Зачем? – Всадник наклонился, резко отдернул полог и заглянул в возок. Ого!

Оэлун совсем рядом увидела его удивленные глаза, отодвинулась.

– Как тебя зовут, прекрасная девушка?

– Оэлун[1] – недружелюбно отозвалась она.

– Какое же ты облако! – В широкой улыбке блеснули его белые ровные зубы. – Ты не облако, ты грозовая тучка! А меня, красавица, зовут Есугей.

– Он повернулся к Чиледу:

– Если это твоя сестра, меркит, видит небо, я готов стать вашим зятем. – Удало подбоченился.

– Она моя невеста.

– Невеста?! – Улыбка медленно стекла с его лица, оно стало жестким. Неве-е-ста… Что ж, вези ее домой. – Еще раз глянул на Оэлун. – Если твой жених когда-нибудь подымет против нас оружие, ты останешься вдовой – знай это. И ты, жених, запомни мои слова!

Он рванул повод, ускакал, ни разу не оглянувшись.

Чиледу смотрел ему вслед, торопливо вытирал потный лоб.

Кое-как перекусив, запрягли быков. Пока собирались, Чиледу все время оглядывался, прислушивался, бормотал: «Будь ты проклят, красноголовый шакал!» Он немного успокоился, когда гряда тальников и жарко блестевшая излучина Онона остались позади.

– Ты знаешь этого человека? – спросила Оэлун.

– Я знаю его племя. Во всей степи не найдешь таких задир и забияк, как эти тайчиуты.

– Почему у него волосы и глаза не черные? У них все такие?

– Не все. Есть у них один род рыжеголовых. Они считают рыжие волосы и серые глаза знаком своего божественного происхождения. Ты слышала, как он разговаривал со мной? Это не потому только, что тайчиуты побили наше племя. Всех на свете людей эти рыжеголовые считают ниже себя. Как же, они созданы самим небом!

Чиледу сорвал злость на быках – того и другого хлестнул плетью, и на их потных спинах легли темные полосы.

– Это как – созданы небом?

Взглянув на нее, Чиледу смягчился.

– От стариков слышал я, что много-много лет назад у владетеля Баргуджин-Токума была дочь-красавица Баргуджин-гоа. Ее взял в жены Хорилтай-мэргэн из племени хори-туматов. У них родилась дочь Алан-гоа.

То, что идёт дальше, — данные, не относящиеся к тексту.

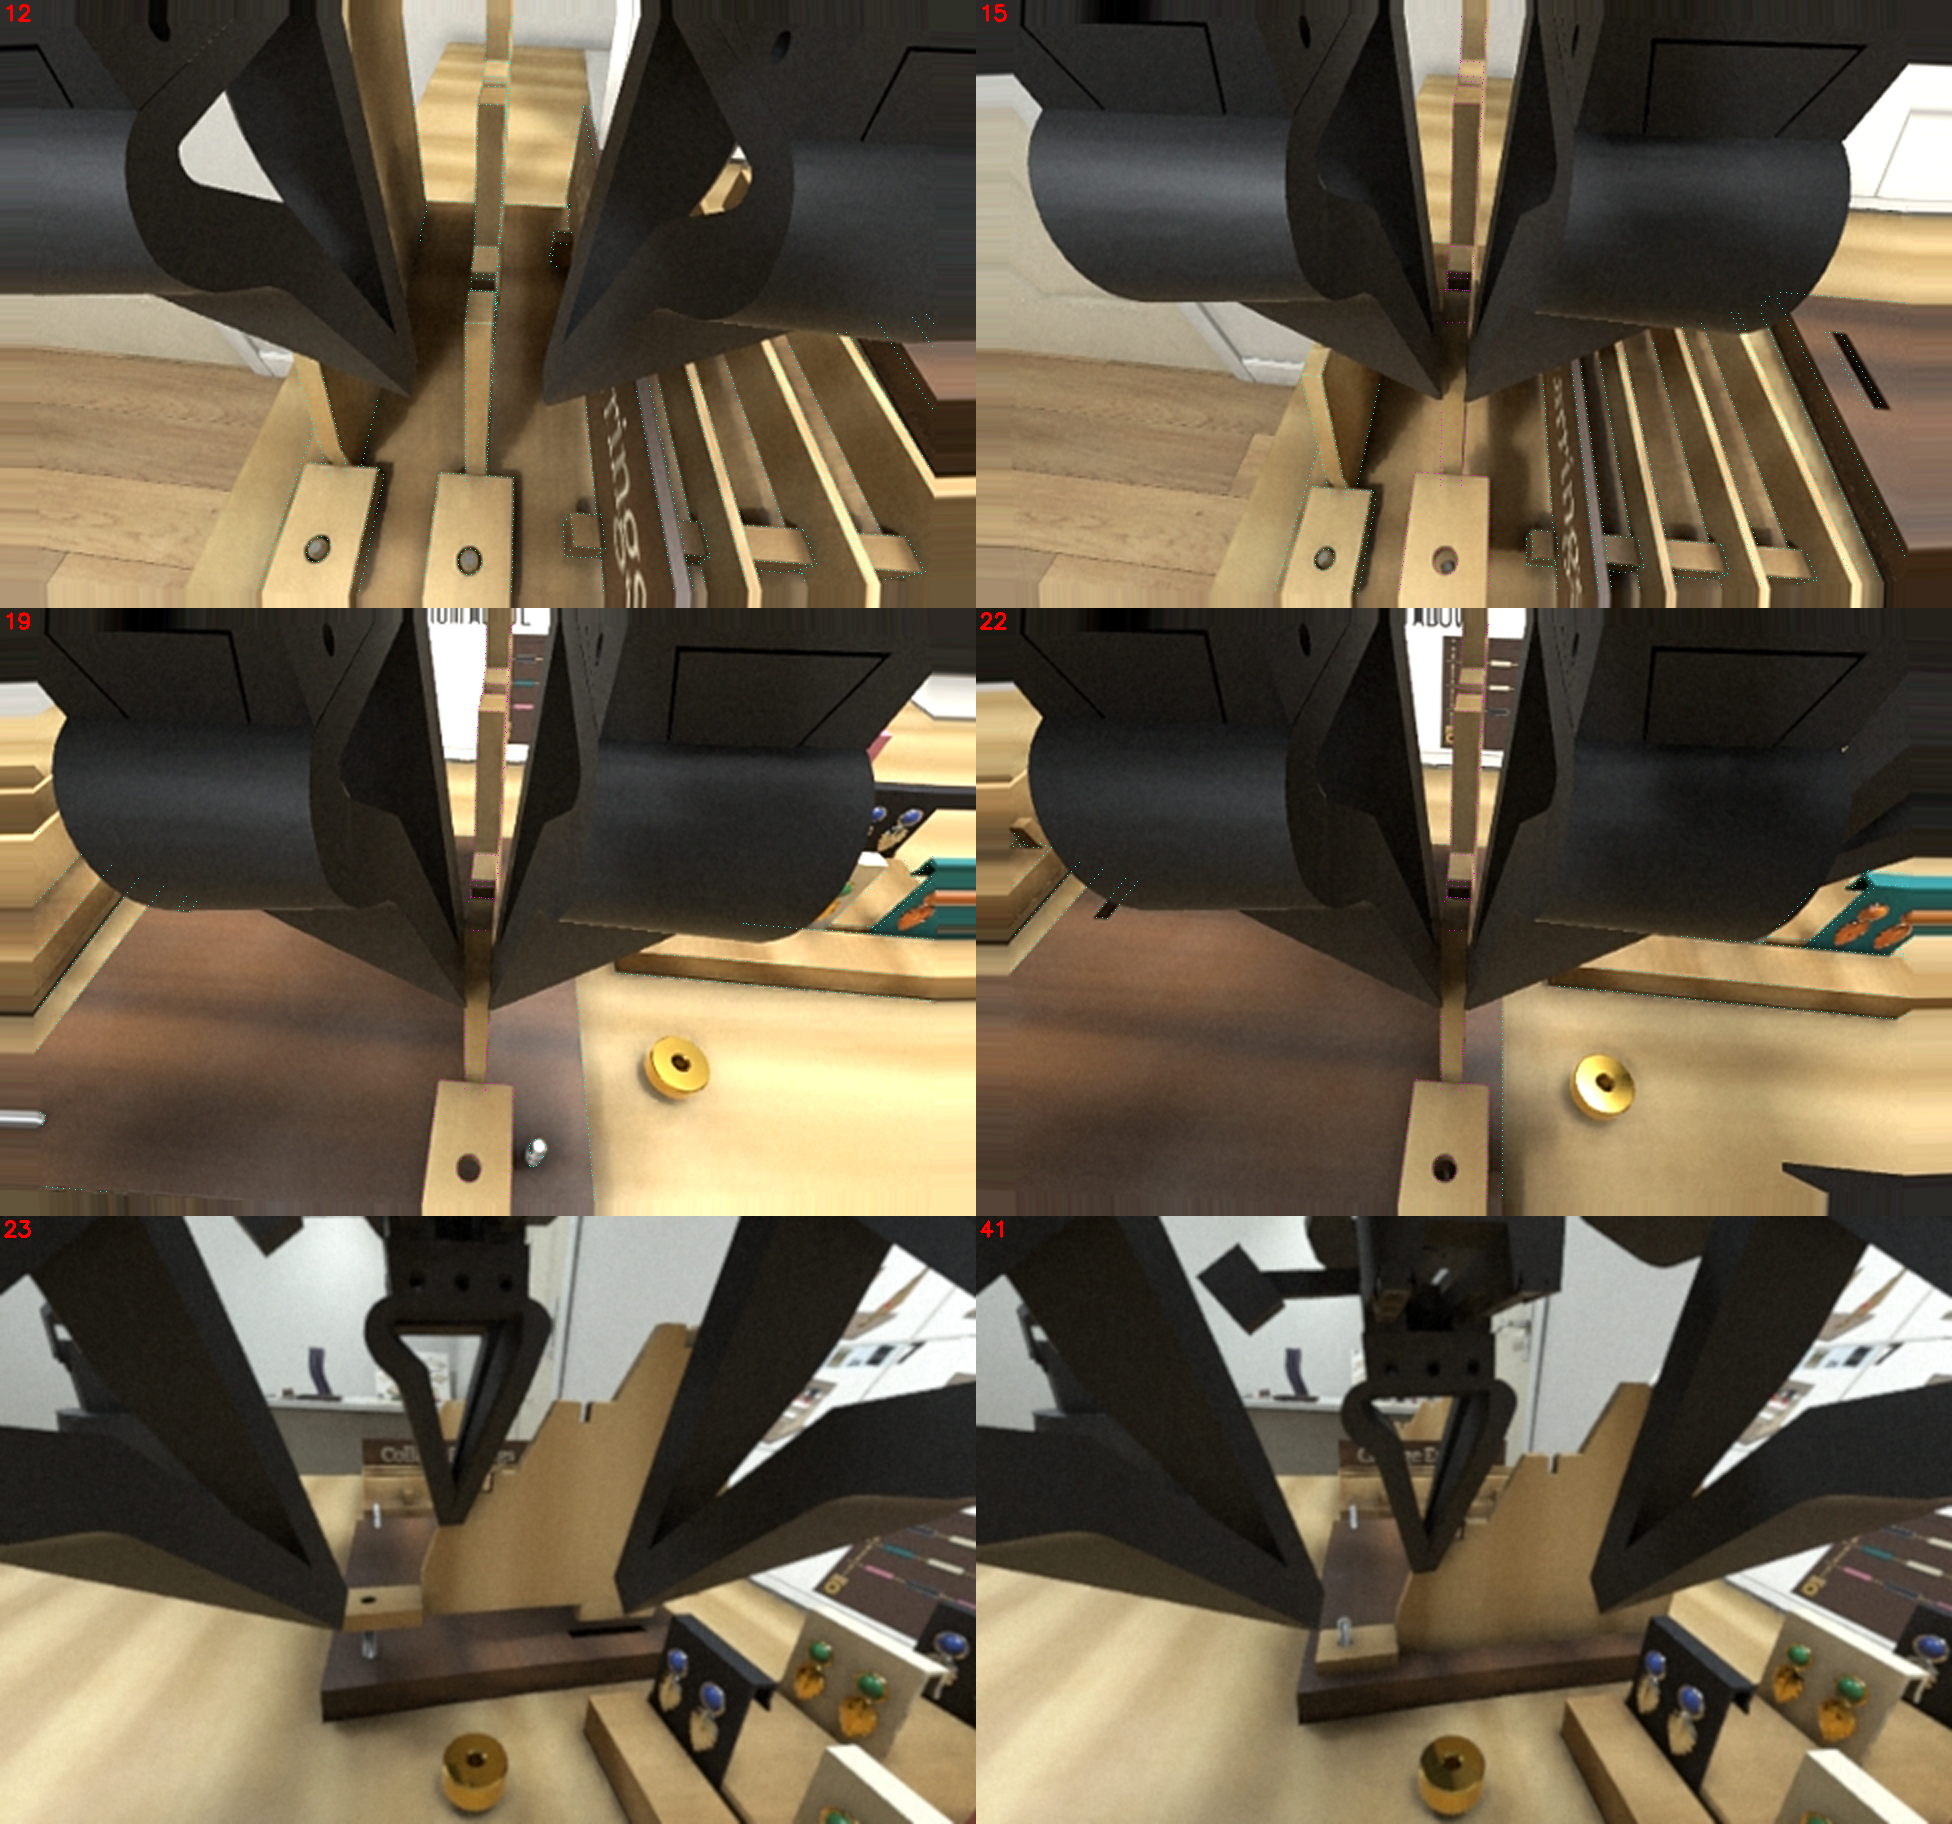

Хорилтай вместе с женой и дочерью прикочевал в эти места. Алан-гоа вышла замуж за Добун-мэргэна. Добун вскоре умер, оставив молодую жену с двумя сыновьями. Тут-то и начинаются чудеса. Мужа нет, а Алан-гоа рожает одного, второго, третьего сына. «Как же так?» – спрашивают у нее. Алан-гоа рассказывает, что каждый вечер, как только стемнеет и на небе зажгутся звезды, в ее юрту через дымовое отверстие проникает луч света и превращается в светловолосого молодого человека. От него и дети. Наши старики говорят и другое. Не через дымовое отверстие, а через полог юрты, не луч света, а безродный работник Маалих проникал по ночам к Алан-гоа.

Чиледу замолчал, зорко вглядываясь в серо-желтую равнину бескрайней степи.

Глава 2

Оставив Чиледу с невестой, Есугей направился к синеющим вдали холмам.

Там он собирался поохотиться на степных птиц. Но предстоящая охота любимое занятие Есугея – мало занимала его. В мыслях он все время возвращался к внезапной встрече. И дурак же этот меркит! Расположился, как в своем родном нутуге. Надо было отобрать у него и лошадь, и быков, и невесту, а самого заставить пасти стада. Это было бы справедливо. Враг всегда остается врагом. Почему же отпустил его целым и невредимым? Может быть, как раз потому, что этот меркит такой простак и растяпа? Нет, пожалуй, нет. Такие вот харачу никогда не вызывали его жалости и сочувствия. Ни ума, ни отваги. Будь на месте этого меркита он, Есугей, разве позволил бы кому бы то ни было заглядывать в повозку? А какая невеста досталась этому простаку! В память так я врезалось ее лицо: в сумраке повозки сверкают сердитые глаза, а на густых бровях, как роса в траве, блестят капельки пота. Скорей всего из-за нее и не тронул меркита.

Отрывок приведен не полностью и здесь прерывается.